Monday, October 5, 2020

In the Midst

               Ordinations are a big deal.  They involve: bishops, rehearsals, vestments, bulletins, choirs, rows of clergy, hotel reservations for family, plane tickets for seminary friends, chartered buses for church members, liturgical preparations and more.  Not to mention the mountains of essays, hours of interviews, years of seminary and copious amounts of prayer.  It is a life-changing experience one never forgets. 

                So I was excited on Friday to get to attend an ordination at our own church.  The assistant priest or curate who came to our church right in the middle of a pandemic had completed her time as a transitional deacon and was getting ordained as a priest in the Episcopal Church.  Much would be different.  Instead of a filled cathedral we would be on lawn chairs in carefully spaced circles outside.  Instead of bulletins we would find the responses on our phones.  Instead of singing together there would be a cantor inside the building with a microphone for us to hear him.  Seminary friends, former parishioners and family would follow a link to a live stream online.  But we still put on our vestments, wore our red stoles and processed with the Bishop. 

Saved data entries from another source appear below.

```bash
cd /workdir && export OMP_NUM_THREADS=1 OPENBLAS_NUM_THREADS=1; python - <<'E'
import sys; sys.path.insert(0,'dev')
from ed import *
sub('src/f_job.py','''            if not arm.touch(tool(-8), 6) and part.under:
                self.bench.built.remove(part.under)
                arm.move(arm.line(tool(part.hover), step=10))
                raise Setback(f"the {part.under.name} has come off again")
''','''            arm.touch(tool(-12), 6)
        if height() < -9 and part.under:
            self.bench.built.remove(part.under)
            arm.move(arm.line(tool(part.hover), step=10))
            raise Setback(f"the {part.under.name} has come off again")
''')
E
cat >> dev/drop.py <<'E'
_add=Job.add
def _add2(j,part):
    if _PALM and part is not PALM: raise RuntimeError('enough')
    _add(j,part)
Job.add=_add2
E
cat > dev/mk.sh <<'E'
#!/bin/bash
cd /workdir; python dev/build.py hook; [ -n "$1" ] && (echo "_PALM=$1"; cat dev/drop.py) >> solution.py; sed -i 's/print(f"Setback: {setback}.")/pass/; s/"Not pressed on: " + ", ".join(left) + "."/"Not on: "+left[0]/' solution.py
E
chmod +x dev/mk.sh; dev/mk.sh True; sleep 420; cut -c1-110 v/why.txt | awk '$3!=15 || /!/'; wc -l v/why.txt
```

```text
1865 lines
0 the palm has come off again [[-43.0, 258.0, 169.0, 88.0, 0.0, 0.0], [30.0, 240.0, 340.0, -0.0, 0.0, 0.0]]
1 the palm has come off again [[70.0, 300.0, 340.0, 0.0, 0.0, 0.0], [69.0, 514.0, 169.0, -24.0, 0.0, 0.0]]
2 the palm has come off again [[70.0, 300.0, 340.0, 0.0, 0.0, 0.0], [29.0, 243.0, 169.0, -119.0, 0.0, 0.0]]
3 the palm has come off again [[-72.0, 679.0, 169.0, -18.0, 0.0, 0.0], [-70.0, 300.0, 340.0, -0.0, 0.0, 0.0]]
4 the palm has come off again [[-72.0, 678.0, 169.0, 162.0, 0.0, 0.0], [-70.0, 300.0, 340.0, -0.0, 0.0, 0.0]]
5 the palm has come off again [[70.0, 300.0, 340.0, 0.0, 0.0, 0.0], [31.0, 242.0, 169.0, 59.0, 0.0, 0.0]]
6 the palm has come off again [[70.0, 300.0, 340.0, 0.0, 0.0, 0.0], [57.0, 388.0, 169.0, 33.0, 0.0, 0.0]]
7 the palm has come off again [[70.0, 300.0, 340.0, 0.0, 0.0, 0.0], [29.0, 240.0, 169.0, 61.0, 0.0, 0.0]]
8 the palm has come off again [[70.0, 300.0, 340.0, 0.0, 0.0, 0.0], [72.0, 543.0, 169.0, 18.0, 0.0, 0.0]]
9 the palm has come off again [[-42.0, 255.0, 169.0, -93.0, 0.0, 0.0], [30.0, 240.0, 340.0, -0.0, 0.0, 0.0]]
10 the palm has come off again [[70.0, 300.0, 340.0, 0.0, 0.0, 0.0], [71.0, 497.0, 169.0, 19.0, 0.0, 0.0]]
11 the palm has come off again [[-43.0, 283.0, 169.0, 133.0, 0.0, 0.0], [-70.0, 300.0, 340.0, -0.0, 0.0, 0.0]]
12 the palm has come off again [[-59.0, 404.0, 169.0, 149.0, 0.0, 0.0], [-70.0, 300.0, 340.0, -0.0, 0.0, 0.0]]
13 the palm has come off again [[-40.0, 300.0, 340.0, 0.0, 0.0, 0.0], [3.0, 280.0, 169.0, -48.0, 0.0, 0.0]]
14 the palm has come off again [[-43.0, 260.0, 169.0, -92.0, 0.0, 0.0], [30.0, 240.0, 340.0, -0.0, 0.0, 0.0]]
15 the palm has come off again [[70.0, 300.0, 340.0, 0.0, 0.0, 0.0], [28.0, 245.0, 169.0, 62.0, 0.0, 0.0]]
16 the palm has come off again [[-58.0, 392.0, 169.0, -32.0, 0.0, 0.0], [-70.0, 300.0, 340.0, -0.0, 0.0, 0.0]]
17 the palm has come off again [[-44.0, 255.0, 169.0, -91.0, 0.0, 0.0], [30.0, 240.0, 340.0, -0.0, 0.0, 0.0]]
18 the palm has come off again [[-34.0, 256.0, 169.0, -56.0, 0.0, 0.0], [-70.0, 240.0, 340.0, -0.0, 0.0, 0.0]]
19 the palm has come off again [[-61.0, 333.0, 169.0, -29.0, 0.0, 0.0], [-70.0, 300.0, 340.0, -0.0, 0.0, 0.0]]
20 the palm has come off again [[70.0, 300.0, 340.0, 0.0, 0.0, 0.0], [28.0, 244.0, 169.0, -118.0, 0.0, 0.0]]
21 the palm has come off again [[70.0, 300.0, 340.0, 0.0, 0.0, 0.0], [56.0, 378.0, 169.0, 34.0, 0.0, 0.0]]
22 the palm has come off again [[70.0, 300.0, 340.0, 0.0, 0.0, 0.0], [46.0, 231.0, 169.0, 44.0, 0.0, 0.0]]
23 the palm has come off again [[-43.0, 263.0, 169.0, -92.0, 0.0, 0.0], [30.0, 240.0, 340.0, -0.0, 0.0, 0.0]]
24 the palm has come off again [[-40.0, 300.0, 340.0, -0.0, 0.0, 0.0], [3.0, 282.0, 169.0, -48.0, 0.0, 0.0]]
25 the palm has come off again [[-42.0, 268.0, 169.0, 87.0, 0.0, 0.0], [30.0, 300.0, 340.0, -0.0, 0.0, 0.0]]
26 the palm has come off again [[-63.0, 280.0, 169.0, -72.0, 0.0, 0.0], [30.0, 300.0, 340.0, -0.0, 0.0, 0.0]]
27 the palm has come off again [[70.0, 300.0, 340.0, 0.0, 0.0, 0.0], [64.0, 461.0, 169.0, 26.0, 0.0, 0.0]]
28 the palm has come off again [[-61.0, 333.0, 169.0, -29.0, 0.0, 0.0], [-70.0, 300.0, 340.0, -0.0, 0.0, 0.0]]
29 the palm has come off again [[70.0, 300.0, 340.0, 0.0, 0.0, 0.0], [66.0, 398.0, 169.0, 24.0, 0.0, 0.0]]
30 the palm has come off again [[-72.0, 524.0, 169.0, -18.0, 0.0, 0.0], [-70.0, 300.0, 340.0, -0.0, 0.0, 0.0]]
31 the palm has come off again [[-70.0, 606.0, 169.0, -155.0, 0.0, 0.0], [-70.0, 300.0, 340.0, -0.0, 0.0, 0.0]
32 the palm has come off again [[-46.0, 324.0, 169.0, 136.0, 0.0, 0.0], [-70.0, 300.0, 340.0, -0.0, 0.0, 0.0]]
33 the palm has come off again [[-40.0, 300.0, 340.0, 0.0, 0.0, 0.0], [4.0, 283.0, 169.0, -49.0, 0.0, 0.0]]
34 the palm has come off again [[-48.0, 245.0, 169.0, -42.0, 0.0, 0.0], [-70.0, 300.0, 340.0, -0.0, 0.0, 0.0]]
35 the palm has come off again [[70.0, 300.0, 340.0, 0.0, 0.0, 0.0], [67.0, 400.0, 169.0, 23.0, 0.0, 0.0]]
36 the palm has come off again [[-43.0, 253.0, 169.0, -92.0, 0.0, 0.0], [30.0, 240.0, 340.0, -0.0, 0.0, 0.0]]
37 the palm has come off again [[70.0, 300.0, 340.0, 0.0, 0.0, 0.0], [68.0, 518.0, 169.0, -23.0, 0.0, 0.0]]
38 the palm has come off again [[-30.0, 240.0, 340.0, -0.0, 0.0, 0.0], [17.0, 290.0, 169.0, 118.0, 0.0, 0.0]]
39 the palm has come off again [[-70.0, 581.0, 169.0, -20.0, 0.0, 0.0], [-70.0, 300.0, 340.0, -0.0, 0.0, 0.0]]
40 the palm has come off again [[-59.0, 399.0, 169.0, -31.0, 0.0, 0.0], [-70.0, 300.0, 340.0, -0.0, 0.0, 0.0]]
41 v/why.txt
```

                We sat under a clear October Colorado sky and said the responses under our masks.  The Bishop preached a great sermon and everything was beautiful.  And even though there were many aspects of a typical ordination service missing, there were also many added sights and sounds unique to this experience.  The bishop’s inspiring words about calling and a persevering hope that love will win occasionally had the background music of a car driving by with the bass turned way up.  Claire’s ordination vows were spoken over chatter from patio diners at the restaurant across the street.  As the cantor sang, joggers and dog walkers looked at us from over the chain link fence.  The bright red vestments made those driving by turn their heads.  It was an ordination just as it should be … right in the midst of life. 

                Our sturdy churches hold stunning art in their stained glass and perfect acoustics for singing which makes for powerful worship, but our ministry is predominantly done out in the ordinary, in the midst of the chaos, beside the preoccupied and next to the distracted.  During these days of social distancing I have been meeting pets, seeing art work and getting college dorm room tours over youth group zoom meet ups.  Instead of youth group lunch after worship I am meeting up with teens in their neighborhoods for masked walks for catching up and thinking about God together.  Our relationships are no longer dependent on our building and we know more about each other’s daily lives. 

                School is also a very changed experience in our house these days.  I hear the teachers teaching, I listen to my kid’s responses and their classroom is sometimes the living room, sometimes the back porch and sometimes the desks we set up in their bedrooms.  Worlds have converged.  Some days it feels stifling, some days I feel like I can’t spend one more second in the walls of my house, but some days I see the ways in which these circumstances have deepened my relationships- relationships with my kids, my husband, my church, the kid’s school, the teens I work with and my friends.  Sometimes turning inward actually broadens our horizon.  Sometimes being forced out of normal circumstances challenges us to clarify our calling and focus on what matters.  And sometimes when we are pushed out of our familiar spaces we find that we are right where we need to be and right where the Holy Spirit is busy at work.